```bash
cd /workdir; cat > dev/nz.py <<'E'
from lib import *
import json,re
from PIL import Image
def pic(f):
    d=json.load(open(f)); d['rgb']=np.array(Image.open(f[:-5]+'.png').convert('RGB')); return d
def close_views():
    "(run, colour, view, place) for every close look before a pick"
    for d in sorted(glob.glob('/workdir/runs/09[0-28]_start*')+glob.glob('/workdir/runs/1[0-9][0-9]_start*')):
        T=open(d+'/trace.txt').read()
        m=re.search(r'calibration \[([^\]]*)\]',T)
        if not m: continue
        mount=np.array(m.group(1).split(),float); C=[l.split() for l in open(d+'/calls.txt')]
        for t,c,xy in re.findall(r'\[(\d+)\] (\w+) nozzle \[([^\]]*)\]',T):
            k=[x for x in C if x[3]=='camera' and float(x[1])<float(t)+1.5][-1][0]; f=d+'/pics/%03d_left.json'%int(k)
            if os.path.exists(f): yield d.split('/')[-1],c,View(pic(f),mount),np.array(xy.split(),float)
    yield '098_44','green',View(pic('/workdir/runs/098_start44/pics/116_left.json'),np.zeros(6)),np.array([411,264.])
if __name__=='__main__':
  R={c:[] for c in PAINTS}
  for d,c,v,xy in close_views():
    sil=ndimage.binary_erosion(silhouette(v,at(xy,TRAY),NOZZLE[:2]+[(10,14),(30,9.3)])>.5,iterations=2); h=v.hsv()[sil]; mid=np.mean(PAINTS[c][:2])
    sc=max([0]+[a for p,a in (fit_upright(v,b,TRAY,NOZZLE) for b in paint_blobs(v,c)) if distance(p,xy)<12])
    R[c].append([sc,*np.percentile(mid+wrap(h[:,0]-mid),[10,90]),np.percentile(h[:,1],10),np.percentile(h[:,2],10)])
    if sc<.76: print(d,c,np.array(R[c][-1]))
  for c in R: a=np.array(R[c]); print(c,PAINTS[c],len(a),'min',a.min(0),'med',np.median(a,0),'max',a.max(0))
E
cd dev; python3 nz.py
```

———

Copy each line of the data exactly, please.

```bash
cd /workdir; cat > dev/nz.py <<'E'
from lib import *
import json,re
from PIL import Image
def pic(f):
    d=json.load(open(f)); d['rgb']=np.array(Image.open(f[:-5]+'.png').convert('RGB')); return d
def close_views():
    "(run, colour, view, place) for every close look before a pick"
    for d in sorted(glob.glob('/workdir/runs/09[0-28]_start*')+glob.glob('/workdir/runs/1[0-9][0-9]_start*')):
        T=open(d+'/trace.txt').read()
        m=re.search(r'calibration \[([^\]]*)\]',T)
        if not m: continue
        mount=np.array(m.group(1).split(),float); C=[l.split() for l in open(d+'/calls.txt')]
        for t,c,xy in re.findall(r'\[(\d+)\] (\w+) nozzle \[([^\]]*)\]',T):
            k=[x for x in C if x[3]=='camera' and float(x[1])<float(t)+1.5][-1][0]; f=d+'/pics/%03d_left.json'%int(k)
            if os.path.exists(f): yield d.split('/')[-1],c,View(pic(f),mount),np.array(xy.split(),float)
    yield '098_44','green',View(pic('/workdir/runs/098_start44/pics/116_left.json'),np.zeros(6)),np.array([411,264.])
if __name__=='__main__':
  R={c:[] for c in PAINTS}
  for d,c,v,xy in close_views():
    sil=ndimage.binary_erosion(silhouette(v,at(xy,TRAY),NOZZLE[:2]+[(10,14),(30,9.3)])>.5,iterations=2); h=v.hsv()[sil]; mid=np.mean(PAINTS[c][:2])
    sc=max([0]+[a for p,a in (fit_upright(v,b,TRAY,NOZZLE) for b in paint_blobs(v,c)) if distance(p,xy)<12])
    R[c].append([sc,*np.percentile(mid+wrap(h[:,0]-mid),[10,90]),np.percentile(h[:,1],10),np.percentile(h[:,2],10)])
    if sc<.76: print(d,c,np.array(R[c][-1]))
  for c in R: a=np.array(R[c]); print(c,PAINTS[c],len(a),'min',a.min(0),'med',np.median(a,0),'max',a.max(0))
E
cd dev; python3 nz.py
```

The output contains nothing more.